The Néron-Tate canonical height on elliptic curves

The local heights at nonarchimedean places are obtained as follows: you spread out the elliptic curve $E$ over the ring of integers $\mathcal O_{K_v}$, you spread out the two points into curves in this two-dimensional scheme, and then you compute their intersection.

The local height at an archimedean place is obtained by taking the complex points of the elliptic curve, and using a Green's function. However, you can fill out the elliptic curve to a solid torus (this is an analogue of spreading out over $\mathcal O_{K_v}$) and then realize your degree zero divisors (whose local height pairing you are going to compute) as boundaries of $1$-cycles in this solid torus. The Green's function should then have a geometric interpretation in terms of these $1$-cycles. (Sorry not to be more precise here; hopefully someone else can add more details.

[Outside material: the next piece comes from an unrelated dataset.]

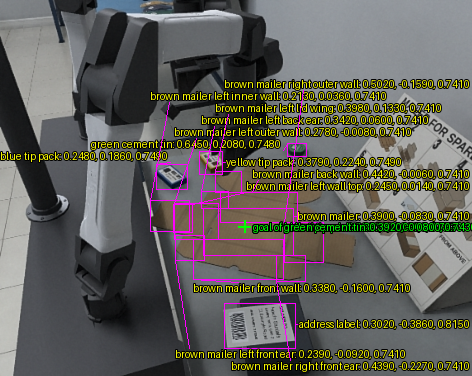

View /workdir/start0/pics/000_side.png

You can also look at Manin's paper Three dimensional hyperbolic geometry as $\infty$-adic Arakelov geometry, where I think he proves a formula of the type I am suggesting. The rough idea, though, is that we can "spread out" at the infinite primes too, by passing from a torus to a solid torus, and replacing our points by $1$-cycles.)

Perhaps Chapter VI of Silverman's "Advanced Topics in the Arithmetic of Elliptic Curves" might provide some of the explanation that you're looking for. It appears to at least give some explanation regarding why local heights for non-Archimedean absolute values are constructed this way.